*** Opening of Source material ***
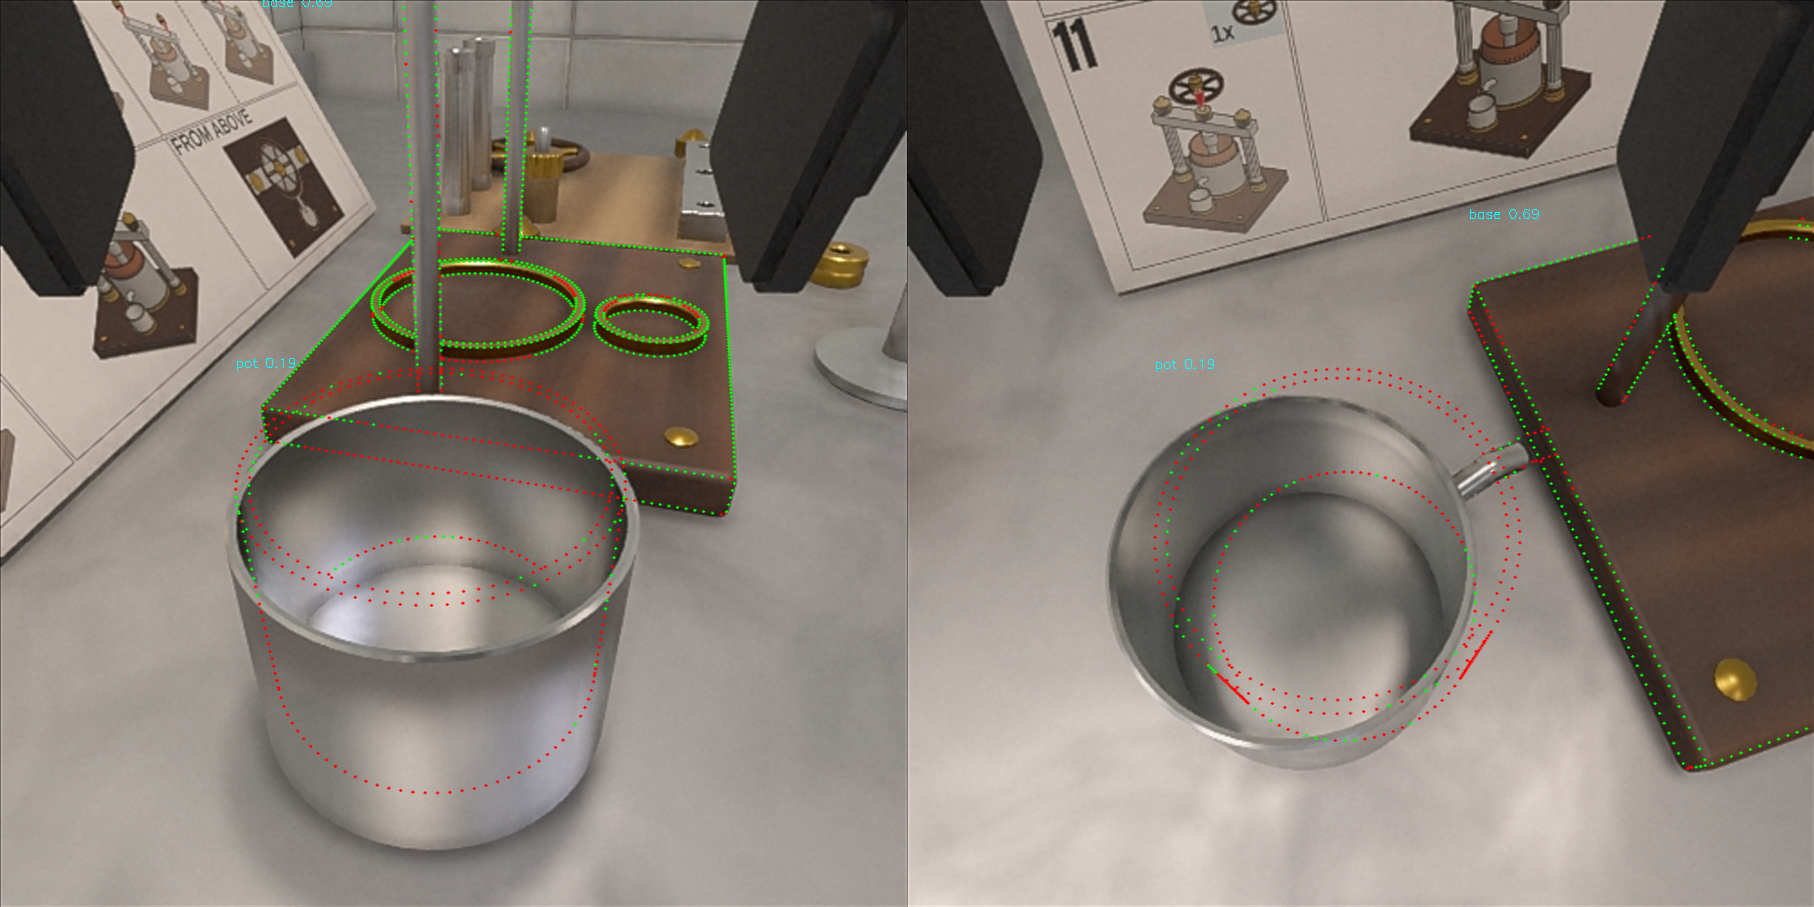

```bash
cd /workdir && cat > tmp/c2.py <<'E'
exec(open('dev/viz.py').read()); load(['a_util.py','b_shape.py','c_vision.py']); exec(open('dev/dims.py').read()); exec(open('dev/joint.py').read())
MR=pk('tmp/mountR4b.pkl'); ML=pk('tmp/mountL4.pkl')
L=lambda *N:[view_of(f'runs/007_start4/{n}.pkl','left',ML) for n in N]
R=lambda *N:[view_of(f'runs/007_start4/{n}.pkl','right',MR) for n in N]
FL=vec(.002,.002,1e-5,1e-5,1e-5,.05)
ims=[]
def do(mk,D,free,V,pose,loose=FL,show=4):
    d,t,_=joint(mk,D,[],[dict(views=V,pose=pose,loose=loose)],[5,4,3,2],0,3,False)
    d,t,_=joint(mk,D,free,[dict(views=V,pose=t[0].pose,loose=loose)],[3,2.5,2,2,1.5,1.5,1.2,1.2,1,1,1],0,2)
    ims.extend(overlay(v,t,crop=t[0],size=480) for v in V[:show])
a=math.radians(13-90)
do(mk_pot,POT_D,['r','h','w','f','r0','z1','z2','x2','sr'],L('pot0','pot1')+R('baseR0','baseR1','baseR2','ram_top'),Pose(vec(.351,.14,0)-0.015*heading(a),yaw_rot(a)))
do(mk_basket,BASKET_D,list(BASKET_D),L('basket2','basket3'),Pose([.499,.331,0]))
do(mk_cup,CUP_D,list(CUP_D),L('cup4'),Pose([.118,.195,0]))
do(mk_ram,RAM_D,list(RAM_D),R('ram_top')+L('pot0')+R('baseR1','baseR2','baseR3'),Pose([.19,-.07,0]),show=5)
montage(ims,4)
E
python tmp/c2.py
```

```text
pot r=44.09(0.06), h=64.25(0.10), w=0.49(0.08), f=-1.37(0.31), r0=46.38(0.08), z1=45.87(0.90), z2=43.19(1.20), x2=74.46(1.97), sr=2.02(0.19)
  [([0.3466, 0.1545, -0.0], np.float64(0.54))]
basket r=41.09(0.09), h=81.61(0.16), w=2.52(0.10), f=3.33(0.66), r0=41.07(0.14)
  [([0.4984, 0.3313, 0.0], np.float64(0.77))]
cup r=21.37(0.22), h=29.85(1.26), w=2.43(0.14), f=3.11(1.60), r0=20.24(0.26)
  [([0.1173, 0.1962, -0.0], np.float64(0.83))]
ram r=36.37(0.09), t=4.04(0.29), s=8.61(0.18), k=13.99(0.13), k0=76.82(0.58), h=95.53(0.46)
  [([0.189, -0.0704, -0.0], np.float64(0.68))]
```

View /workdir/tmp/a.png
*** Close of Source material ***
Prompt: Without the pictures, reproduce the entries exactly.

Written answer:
```bash
cd /workdir && cat > tmp/c2.py <<'E'
exec(open('dev/viz.py').read()); load(['a_util.py','b_shape.py','c_vision.py']); exec(open('dev/dims.py').read()); exec(open('dev/joint.py').read())
MR=pk('tmp/mountR4b.pkl'); ML=pk('tmp/mountL4.pkl')
L=lambda *N:[view_of(f'runs/007_start4/{n}.pkl','left',ML) for n in N]
R=lambda *N:[view_of(f'runs/007_start4/{n}.pkl','right',MR) for n in N]
FL=vec(.002,.002,1e-5,1e-5,1e-5,.05)
ims=[]
def do(mk,D,free,V,pose,loose=FL,show=4):
    d,t,_=joint(mk,D,[],[dict(views=V,pose=pose,loose=loose)],[5,4,3,2],0,3,False)
    d,t,_=joint(mk,D,free,[dict(views=V,pose=t[0].pose,loose=loose)],[3,2.5,2,2,1.5,1.5,1.2,1.2,1,1,1],0,2)
    ims.extend(overlay(v,t,crop=t[0],size=480) for v in V[:show])
a=math.radians(13-90)
do(mk_pot,POT_D,['r','h','w','f','r0','z1','z2','x2','sr'],L('pot0','pot1')+R('baseR0','baseR1','baseR2','ram_top'),Pose(vec(.351,.14,0)-0.015*heading(a),yaw_rot(a)))
do(mk_basket,BASKET_D,list(BASKET_D),L('basket2','basket3'),Pose([.499,.331,0]))
do(mk_cup,CUP_D,list(CUP_D),L('cup4'),Pose([.118,.195,0]))
do(mk_ram,RAM_D,list(RAM_D),R('ram_top')+L('pot0')+R('baseR1','baseR2','baseR3'),Pose([.19,-.07,0]),show=5)
montage(ims,4)
E
python tmp/c2.py
```

```text
pot r=44.09(0.06), h=64.25(0.10), w=0.49(0.08), f=-1.37(0.31), r0=46.38(0.08), z1=45.87(0.90), z2=43.19(1.20), x2=74.46(1.97), sr=2.02(0.19)
  [([0.3466, 0.1545, -0.0], np.float64(0.54))]
basket r=41.09(0.09), h=81.61(0.16), w=2.52(0.10), f=3.33(0.66), r0=41.07(0.14)
  [([0.4984, 0.3313, 0.0], np.float64(0.77))]
cup r=21.37(0.22), h=29.85(1.26), w=2.43(0.14), f=3.11(1.60), r0=20.24(0.26)
  [([0.1173, 0.1962, -0.0], np.float64(0.83))]
ram r=36.37(0.09), t=4.04(0.29), s=8.61(0.18), k=13.99(0.13), k0=76.82(0.58), h=95.53(0.46)
  [([0.189, -0.0704, -0.0], np.float64(0.68))]
```

View /workdir/tmp/a.png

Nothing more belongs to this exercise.